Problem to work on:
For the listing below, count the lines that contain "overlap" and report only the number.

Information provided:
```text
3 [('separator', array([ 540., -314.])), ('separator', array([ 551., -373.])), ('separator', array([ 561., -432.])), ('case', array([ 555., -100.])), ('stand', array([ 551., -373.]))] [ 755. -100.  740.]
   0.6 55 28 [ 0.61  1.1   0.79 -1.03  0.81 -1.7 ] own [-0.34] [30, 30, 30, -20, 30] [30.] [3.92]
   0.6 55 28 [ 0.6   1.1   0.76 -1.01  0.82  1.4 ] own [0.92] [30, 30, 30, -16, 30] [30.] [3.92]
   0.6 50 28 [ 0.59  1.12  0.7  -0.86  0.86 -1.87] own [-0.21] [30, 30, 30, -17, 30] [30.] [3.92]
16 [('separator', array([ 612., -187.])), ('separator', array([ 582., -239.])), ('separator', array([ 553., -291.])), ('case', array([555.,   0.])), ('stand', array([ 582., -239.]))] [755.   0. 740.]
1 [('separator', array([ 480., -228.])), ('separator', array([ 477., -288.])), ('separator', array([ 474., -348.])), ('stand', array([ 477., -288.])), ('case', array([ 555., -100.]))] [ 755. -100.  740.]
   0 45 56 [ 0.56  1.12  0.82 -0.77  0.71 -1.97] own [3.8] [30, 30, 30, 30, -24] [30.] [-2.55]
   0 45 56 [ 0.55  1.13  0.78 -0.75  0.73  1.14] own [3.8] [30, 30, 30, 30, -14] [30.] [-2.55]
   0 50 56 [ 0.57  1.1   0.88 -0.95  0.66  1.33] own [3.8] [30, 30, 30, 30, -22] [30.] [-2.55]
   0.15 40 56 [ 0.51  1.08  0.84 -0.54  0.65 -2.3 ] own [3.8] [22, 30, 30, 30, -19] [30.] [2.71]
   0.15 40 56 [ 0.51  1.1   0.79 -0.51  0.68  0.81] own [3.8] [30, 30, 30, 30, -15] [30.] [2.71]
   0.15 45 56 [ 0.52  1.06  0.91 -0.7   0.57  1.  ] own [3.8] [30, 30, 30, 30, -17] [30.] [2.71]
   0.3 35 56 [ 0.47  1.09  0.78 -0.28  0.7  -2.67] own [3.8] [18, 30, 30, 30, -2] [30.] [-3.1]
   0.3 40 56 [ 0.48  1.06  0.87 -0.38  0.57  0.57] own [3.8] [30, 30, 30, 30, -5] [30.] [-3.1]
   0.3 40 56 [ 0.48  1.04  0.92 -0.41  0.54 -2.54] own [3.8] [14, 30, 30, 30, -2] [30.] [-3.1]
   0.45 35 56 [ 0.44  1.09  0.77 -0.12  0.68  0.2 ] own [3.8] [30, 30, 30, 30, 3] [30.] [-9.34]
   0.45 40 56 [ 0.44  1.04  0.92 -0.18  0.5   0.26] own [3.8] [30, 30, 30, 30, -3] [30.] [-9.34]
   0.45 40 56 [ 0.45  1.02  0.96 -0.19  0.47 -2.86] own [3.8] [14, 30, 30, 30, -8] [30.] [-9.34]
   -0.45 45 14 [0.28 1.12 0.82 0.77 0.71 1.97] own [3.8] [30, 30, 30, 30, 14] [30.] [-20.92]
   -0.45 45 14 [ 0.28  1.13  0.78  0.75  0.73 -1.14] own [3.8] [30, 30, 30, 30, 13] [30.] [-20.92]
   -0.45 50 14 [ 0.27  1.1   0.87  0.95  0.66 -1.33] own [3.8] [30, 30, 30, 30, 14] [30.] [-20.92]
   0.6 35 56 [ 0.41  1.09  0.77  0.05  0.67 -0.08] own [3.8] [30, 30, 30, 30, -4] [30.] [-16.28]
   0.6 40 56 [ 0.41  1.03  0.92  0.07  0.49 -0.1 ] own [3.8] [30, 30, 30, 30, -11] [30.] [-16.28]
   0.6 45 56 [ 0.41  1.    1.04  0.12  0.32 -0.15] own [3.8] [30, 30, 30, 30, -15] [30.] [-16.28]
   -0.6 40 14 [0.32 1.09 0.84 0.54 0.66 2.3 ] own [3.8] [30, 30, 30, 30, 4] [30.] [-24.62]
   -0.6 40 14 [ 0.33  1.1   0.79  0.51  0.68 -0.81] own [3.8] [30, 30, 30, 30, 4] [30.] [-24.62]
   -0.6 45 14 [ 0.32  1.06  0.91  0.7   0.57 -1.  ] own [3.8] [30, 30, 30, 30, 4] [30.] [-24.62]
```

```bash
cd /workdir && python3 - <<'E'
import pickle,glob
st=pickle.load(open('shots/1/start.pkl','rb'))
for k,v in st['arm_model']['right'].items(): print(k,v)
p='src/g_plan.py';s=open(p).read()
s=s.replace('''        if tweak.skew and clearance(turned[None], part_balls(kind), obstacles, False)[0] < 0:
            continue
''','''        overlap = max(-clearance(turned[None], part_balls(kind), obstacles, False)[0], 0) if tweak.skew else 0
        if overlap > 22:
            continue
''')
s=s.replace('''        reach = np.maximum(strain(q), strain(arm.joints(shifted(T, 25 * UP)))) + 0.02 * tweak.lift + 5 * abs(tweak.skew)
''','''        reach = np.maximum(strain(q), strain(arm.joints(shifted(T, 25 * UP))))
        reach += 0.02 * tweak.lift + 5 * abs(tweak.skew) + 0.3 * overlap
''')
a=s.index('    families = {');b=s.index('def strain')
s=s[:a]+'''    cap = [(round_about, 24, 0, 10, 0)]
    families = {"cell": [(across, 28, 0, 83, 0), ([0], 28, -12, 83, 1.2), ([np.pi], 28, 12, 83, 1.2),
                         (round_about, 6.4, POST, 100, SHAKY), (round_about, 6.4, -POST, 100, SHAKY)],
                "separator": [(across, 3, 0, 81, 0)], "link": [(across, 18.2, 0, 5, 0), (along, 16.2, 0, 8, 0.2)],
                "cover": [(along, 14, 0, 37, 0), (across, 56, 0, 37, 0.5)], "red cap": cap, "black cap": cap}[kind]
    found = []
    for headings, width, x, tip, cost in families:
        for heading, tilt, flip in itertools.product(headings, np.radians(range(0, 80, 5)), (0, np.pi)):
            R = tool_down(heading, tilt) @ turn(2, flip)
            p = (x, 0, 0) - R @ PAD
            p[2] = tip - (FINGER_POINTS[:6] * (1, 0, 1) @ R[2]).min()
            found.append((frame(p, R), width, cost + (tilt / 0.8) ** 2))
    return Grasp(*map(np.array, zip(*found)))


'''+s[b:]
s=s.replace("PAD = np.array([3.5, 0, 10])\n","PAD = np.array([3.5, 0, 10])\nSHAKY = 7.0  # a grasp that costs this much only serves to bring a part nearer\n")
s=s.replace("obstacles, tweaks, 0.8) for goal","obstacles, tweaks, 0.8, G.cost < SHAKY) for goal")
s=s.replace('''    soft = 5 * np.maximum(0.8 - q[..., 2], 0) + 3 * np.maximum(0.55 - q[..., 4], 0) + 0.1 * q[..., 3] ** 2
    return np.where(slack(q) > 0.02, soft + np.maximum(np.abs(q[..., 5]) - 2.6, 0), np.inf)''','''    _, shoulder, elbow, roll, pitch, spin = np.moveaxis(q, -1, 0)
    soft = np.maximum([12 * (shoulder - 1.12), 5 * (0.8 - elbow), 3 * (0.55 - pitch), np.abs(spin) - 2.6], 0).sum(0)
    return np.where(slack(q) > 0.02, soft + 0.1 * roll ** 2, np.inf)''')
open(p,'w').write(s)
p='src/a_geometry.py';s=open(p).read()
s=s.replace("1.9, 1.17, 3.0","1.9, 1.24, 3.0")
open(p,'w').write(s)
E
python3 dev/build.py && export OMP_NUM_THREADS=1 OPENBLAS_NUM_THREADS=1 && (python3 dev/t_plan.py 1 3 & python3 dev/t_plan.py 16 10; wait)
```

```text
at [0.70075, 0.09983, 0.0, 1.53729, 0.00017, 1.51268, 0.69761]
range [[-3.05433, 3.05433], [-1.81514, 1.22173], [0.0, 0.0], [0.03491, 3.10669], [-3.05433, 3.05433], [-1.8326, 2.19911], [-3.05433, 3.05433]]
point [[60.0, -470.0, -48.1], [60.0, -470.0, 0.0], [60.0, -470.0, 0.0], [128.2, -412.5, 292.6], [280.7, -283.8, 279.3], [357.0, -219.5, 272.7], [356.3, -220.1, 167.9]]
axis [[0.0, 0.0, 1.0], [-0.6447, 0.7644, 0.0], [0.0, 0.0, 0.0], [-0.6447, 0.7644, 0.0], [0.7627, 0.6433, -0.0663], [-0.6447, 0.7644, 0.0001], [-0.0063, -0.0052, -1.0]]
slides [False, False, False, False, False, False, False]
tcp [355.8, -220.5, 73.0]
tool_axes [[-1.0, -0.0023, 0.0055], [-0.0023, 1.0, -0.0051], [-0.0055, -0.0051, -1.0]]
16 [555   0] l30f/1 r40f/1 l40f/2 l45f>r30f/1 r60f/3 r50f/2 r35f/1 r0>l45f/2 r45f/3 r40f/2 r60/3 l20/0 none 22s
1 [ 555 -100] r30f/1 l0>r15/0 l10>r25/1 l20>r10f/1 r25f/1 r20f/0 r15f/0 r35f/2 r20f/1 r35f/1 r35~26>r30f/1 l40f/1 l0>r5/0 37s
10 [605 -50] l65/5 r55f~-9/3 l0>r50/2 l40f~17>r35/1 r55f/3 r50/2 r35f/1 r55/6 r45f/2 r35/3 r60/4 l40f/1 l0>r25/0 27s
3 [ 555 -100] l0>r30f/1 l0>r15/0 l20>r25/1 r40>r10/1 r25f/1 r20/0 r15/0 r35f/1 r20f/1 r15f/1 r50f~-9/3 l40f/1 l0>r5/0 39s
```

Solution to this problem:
3